Although a particular embodiment and form of this invention has been illustrated, it is apparent that various modifications and embodiments of the invention may be made by those skilled in the art without departing from the scope and spirit of the foregoing disclosure. Accordingly, the scope of the invention should be limited only by the claims appended hereto.
Claims (6)
1. In a system for winding fiber onto a bobbin, wherein the bobbin is mounted for rotation on a mandrel and a fiber, to be wound, is coupled to said bobbin, a device for detecting and displaying crossover patterns during the winding, comprising: a crossover occurrence detection means suitably positioned to monitor the lag angle of the winding fiber and provide an output signal when a predetermined threshold of lag angle is detected, thereby indicating a crossover occurrence, an encoder coupled to said mandrel to measure the rotation angle of said mandrel and provide output signals proportional to the rotation angles, counting means coupled to receive output signals from said encoder and provide an output absolute mandrel angle and output number of complete revolutions of the mandrel at any time, and displaying means suitably positioned to receive output from said detection means and counting means and display the output.
2. A device as set forth in claim 1, wherein said detection means comprises a lag angle detector suitably positioned to detect and provide lag angle output of the fiber; a differentiator, a threshold and a status latch coupled in series, said differentiator being further coupled to receive output from said lag angle detector and said status latch being further coupled to provide output signals to said displaying means.
3. A device as set forth in claim 2, wherein said counting means comprises a data latch, an angle counter and a turn counter, said counters being coupled between said encoder and said data latch in parallel and said data latch is further coupled to said displaying means.
4. A device as set forth in claim 3, wherein said signal outputs from said encoder and said counting means are digital.

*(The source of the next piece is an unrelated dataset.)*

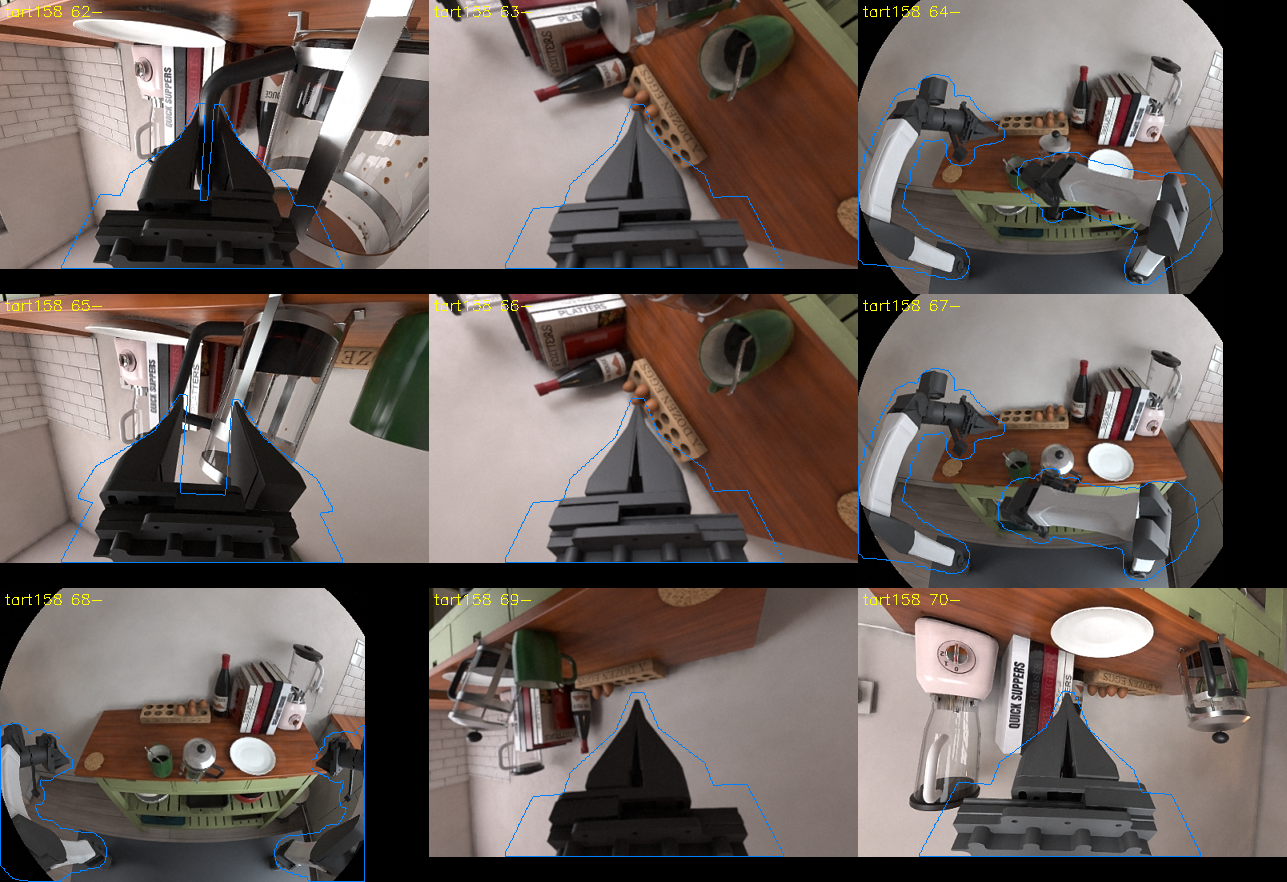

5. A device for detecting and displaying crossover patterns formed by fiber during a precision winding thereof, comprising: a bobbin having an axial hole therein, a rotatable mandrel inserted into said hole, an encoder coupled to said mandrel to measure the rotation angle and the number of revolutions of said mandrel, a lag angle detector suitably positioned to detect the lag angle of the fiber being wound onto said bobbin and output the lag angle as electrical signals, a differentiator coupled to receive the electrical signals from said lag angle detector and output differentiated signals, a threshold coupled to receive the differentiated signals from said differentiator and output crossover event signals, a status latch coupled to said threshold to receive output from said threshold and store the output, an angle counter coupled to said encoder to record the rotation angle of said mandrel and output said angle, a turn counter, said turn counter coupled to said encoder to record the number of revolutions of said mandrel and output said number, a data latch coupled to said angle counter, to said turn counter and to said status latch to receive output therefrom, and provide output, a displaying means coupled to said data latch to receive output therefrom and display said output.
6. A method for detecting and displaying crossover patterns during precision winding, comprising the steps of:
detecting lag angles of the fiber being wound onto a bobbin,
converting the lag angles into electrical signals,
differentiating said signals,
passing the differentiated signals through a threshold to detect crossover events,
storing the crossover events in a data latch,
measuring the rotation angles of the mandrel on which the bobbin is mounted,
counting the number of complete turns of the mandrel,
sensing the rotation angle and the number of revolutions of the mandrel at the time of each occurrence of a crossover event,
and displaying the mandrel angle relative to the number of revolutions at each occurrence of a crossover event.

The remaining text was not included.